Richard Giragosian (Ռիչարդ Կիրակոսյան; January 8, 1965 – September 19, 2026) was an Armenian American academic. He served as both a contributing analyst for Al Jazeera and the Asia Times. Giragosian served as a consultant for the Asian Development Bank, the European Union Delegation to Armenia, the French Ministry of Defence, the Organization for Security and Cooperation in Europe and the United States Department of State. In addition, he wrote for the European Council on Foreign Relations, Le Monde, the Moscow Times, and the Turkish Policy Quarterly.

== Life and career ==
Giragosian was born in Providence, Rhode Island, on January 8, 1965. From 2002 to 2006, Giragosian served as a guest lecturer for the United States Army Special Forces at the John F. Kennedy Special Warfare Center and School at Fort Bragg.

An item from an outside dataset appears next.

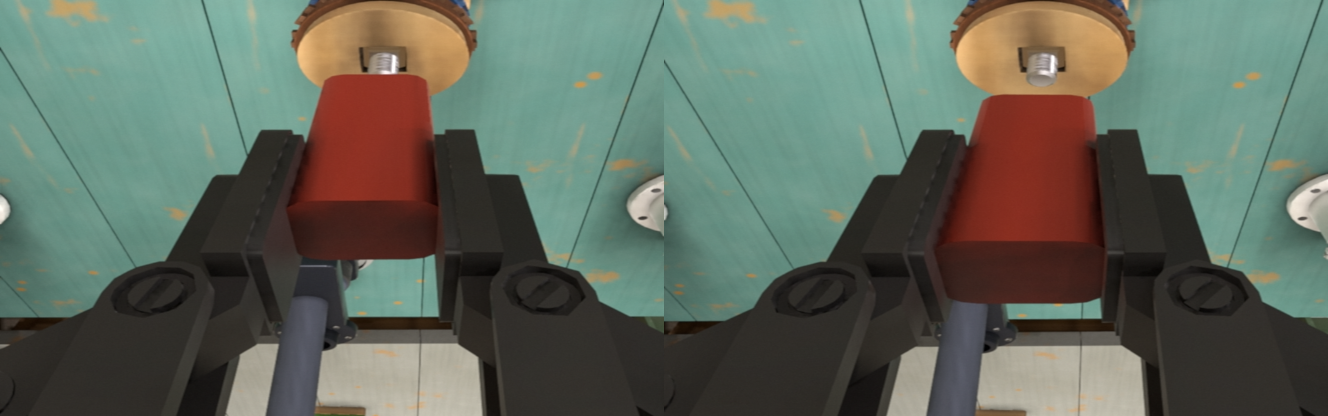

For nine years, Giragosian served as a professional staff member of the Joint Economic Committee (JEC) of the U.S. Congress and was the committee's principal staffer for the former Soviet Union and China, responsible for organizing congressional hearings and conducting analytical studies for members of congress. Giragosian also served as the Director of the Armenian Center for National and International Studies.

Giragosian died from a brain haemorrhage in Istanbul, on September 19, 2026, at the age of 61.